Ла Жонкьер почесал нос.
— Да, вы слишком молоды, — сказал он.
— Объяснитесь.
— Предположим, его светлость не арестуют.
— И что?
— А сколько лет его светлости?
— Лет сорок пять-сорок шесть, как мне кажется.
— Предположите, что его светлость влюбится в Элен, ведь так зовут вашу мужественную возлюбленную?
— Герцог влюбится в Элен? Он, кому я доверил ее? Это было бы подлостью!
— Мир полон подлостей, тем он и движется.

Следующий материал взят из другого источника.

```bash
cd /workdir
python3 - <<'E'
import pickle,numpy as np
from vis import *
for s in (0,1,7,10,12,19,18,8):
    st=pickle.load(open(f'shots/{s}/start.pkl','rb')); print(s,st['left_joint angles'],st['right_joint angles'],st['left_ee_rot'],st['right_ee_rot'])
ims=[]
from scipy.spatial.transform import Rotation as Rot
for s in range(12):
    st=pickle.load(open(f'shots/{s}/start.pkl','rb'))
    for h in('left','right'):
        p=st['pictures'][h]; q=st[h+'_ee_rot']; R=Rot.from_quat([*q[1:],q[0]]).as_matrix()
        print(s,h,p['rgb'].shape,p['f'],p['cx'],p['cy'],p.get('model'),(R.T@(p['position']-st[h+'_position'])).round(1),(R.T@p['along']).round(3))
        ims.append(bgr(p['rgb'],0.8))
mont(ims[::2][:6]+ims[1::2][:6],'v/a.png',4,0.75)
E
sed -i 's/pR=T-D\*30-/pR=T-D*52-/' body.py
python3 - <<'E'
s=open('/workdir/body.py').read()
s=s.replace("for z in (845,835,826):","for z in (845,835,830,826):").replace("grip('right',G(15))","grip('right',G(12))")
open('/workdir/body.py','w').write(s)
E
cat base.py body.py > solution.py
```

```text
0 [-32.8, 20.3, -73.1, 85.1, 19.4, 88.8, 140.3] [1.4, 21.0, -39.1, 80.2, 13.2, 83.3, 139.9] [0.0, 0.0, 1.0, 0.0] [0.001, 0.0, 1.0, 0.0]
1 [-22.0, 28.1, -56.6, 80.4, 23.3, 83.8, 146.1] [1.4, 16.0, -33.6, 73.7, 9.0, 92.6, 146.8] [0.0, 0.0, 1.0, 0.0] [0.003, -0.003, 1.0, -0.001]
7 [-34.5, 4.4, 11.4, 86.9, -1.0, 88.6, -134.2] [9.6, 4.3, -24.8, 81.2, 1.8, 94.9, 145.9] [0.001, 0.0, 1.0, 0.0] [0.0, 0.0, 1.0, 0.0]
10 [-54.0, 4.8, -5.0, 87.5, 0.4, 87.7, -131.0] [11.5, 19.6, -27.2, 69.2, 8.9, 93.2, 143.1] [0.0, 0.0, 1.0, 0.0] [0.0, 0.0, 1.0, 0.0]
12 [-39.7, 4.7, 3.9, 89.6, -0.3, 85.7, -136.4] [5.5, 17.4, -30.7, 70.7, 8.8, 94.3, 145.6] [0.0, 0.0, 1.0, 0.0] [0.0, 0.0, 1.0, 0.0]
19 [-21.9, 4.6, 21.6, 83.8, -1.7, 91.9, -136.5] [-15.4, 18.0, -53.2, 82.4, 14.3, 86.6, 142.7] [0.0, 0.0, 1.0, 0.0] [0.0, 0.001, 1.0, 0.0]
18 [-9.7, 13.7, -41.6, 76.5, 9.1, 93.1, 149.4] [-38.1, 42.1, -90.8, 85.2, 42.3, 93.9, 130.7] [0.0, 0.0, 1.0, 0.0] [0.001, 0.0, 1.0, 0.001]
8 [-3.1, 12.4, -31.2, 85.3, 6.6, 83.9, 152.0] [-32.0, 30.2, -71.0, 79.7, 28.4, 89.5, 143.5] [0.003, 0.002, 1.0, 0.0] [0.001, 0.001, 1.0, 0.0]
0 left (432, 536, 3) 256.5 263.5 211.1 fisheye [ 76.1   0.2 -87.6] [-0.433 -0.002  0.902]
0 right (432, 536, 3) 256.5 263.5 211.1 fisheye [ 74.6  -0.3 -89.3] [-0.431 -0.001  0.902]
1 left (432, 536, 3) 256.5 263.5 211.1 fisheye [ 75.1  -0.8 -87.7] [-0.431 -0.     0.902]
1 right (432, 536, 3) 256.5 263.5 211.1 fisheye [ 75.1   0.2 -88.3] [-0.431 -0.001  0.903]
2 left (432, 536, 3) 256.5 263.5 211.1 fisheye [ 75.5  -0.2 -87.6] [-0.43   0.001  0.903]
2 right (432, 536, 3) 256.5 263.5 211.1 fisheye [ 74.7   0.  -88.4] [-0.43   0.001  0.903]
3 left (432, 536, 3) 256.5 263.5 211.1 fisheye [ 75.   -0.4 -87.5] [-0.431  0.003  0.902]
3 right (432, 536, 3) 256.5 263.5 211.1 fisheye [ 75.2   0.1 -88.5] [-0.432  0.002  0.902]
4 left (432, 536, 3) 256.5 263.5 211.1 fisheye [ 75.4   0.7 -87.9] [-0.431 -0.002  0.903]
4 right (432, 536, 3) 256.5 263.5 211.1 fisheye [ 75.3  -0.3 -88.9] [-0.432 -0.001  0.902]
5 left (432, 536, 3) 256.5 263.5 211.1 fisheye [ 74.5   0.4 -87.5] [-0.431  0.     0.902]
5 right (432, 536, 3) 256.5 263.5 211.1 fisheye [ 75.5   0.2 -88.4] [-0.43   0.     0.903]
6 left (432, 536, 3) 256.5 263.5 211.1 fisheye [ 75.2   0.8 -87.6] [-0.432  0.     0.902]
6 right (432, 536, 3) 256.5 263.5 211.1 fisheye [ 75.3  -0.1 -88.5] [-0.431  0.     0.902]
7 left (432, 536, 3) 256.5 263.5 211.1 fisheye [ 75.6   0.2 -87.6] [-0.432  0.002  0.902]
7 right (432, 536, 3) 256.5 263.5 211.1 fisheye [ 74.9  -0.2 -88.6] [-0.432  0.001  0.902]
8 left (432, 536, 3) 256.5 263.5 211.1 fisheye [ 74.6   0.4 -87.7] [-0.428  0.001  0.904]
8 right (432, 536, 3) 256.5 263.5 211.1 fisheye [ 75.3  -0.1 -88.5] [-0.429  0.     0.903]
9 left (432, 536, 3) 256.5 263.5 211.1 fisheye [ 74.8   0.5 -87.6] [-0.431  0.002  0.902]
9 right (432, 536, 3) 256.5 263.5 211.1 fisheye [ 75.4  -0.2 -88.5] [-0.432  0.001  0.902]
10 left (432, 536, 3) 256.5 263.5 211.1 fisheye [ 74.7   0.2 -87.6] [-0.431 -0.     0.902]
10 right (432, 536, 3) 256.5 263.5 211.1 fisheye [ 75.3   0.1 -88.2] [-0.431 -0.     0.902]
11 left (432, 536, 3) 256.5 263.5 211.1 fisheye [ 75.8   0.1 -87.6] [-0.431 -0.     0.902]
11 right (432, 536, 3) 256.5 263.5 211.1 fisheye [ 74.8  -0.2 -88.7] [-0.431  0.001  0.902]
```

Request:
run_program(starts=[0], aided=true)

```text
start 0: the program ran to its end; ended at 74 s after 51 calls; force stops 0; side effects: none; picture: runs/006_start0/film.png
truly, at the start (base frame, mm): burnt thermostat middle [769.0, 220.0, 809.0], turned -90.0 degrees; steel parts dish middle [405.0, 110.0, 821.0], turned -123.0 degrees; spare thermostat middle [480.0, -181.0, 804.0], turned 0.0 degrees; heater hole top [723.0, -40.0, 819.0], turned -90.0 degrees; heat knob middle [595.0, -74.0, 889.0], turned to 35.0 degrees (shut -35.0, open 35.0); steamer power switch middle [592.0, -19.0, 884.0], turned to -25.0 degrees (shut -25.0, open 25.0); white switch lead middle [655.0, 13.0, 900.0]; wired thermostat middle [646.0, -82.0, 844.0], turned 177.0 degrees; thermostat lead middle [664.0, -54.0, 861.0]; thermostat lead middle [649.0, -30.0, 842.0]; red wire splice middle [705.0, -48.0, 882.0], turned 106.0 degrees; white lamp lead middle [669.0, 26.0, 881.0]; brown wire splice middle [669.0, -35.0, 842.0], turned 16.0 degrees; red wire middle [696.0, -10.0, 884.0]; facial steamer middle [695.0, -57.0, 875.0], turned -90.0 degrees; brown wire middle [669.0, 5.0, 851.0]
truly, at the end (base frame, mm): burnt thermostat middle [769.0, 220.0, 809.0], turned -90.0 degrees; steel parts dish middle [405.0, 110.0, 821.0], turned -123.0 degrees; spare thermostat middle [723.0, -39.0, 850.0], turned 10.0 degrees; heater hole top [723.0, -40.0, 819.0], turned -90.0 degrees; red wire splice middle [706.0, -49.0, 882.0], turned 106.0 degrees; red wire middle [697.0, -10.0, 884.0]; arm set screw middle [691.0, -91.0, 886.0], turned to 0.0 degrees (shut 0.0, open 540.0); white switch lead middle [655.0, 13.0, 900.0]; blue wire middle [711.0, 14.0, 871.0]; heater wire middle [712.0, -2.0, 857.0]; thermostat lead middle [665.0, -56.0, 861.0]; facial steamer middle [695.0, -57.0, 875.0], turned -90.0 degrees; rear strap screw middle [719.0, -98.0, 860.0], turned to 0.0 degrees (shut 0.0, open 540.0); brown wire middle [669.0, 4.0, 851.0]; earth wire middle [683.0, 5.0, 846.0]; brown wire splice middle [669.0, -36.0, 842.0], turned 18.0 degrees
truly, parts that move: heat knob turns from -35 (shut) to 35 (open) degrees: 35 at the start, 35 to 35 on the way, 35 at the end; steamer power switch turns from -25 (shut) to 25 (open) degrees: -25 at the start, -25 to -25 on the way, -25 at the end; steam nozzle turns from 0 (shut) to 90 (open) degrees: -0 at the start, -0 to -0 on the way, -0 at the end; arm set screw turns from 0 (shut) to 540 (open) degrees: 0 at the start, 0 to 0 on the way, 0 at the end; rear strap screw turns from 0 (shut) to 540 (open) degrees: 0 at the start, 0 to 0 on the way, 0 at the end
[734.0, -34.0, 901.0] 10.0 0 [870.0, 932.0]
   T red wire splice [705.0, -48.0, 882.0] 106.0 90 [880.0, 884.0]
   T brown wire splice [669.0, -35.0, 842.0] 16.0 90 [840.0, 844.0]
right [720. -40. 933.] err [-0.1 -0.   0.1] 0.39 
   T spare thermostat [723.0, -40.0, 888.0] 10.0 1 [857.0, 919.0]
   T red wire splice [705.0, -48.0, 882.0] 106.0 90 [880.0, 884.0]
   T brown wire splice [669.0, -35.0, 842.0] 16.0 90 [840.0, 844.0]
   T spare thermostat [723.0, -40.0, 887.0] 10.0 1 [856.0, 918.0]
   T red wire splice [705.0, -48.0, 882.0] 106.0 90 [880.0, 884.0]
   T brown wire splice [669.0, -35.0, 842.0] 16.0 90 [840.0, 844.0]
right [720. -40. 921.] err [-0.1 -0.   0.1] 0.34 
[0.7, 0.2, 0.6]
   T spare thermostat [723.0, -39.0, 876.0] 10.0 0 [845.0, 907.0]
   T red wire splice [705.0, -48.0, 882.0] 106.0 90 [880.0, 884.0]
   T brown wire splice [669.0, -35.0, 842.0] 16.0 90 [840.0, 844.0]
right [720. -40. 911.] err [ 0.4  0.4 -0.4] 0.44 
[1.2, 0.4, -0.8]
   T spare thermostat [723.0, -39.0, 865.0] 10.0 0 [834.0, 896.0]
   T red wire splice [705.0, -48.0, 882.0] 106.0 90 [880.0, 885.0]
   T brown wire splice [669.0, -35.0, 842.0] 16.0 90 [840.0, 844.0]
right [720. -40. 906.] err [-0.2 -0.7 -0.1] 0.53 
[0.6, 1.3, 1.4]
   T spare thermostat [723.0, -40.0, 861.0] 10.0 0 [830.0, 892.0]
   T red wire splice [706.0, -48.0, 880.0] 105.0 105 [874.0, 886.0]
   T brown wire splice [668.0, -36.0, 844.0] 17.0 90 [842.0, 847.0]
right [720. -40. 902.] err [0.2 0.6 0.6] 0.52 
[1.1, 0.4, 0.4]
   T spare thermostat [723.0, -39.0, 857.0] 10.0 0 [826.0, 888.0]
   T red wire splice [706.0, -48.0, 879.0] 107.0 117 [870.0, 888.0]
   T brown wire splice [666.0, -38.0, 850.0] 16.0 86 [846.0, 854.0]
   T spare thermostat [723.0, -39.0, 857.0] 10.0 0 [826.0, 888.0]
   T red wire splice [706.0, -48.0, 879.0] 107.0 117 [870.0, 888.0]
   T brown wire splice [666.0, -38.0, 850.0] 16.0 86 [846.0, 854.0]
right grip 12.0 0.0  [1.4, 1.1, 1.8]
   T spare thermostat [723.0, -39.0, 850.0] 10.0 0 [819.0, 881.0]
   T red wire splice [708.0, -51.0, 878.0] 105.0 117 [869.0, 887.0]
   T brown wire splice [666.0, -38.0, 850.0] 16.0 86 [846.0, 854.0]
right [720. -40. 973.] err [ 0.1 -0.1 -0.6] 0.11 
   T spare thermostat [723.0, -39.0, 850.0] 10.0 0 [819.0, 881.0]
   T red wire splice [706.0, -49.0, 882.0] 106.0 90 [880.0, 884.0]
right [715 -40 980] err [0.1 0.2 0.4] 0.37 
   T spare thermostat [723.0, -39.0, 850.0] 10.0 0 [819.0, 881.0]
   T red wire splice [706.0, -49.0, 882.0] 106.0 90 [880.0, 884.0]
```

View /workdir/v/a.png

— Я даже не хочу думать об этом.
— А я и не уговариваю вас об этом думать, — сказал Ла Жонкьер с демонической улыбкой, — я вам подкинул эту мысль, а теперь делайте с ней что хотите.
— Тише! — сказал Гастон. — Идут.
— Вы о чем-нибудь просили?
— Я? Нет.
— Тогда, значит, время вашего посещения истекло.
И Ла Жонкьер поспешил снова броситься на свое ложе.
Заскрежетали засовы, отворилась сначала одна дверь, потом другая, и вошел комендант.
— Ну как, сударь, — спросил он у Гастона, — подходит вам ваш собеседник?
— Да, сударь, — ответил Гастон, — тем паче, что я был знаком с капитаном Ла Жонкьером.
— Вы сообщаете мне сведения, — сказал господин де Лонэ, улыбаясь, — которые очень усложняют мою задачу. Но раз уж я вам сделал это предложение, обратно я его не возьму! Я разрешаю вам одно посещение в день в удобное для вас время. Выбирайте. Утром? Вечером?
Не зная, что ответить, Гастон посмотрел на Ла Жонкьера.
— Скажите: в пять часов вечера, — быстро и тихо сказал тот Гастону.
— Вечером, в пять часов, сударь, если вам угодно, — ответил коменданту Гастон.
— Значит, как сегодня.
— Как сегодня.
— Прекрасно, я сделаю как вы хотите, сударь.
Гастон и Ла Жонкьер обменялись многозначительным взглядом, и шевалье препроводили в его камеру.
ПРИГОВОР
Было половина седьмого вечера, и, следовательно, было уже совершенно темно. Как только шевалье вернулся к себе, первой его заботой было подбежать к камину.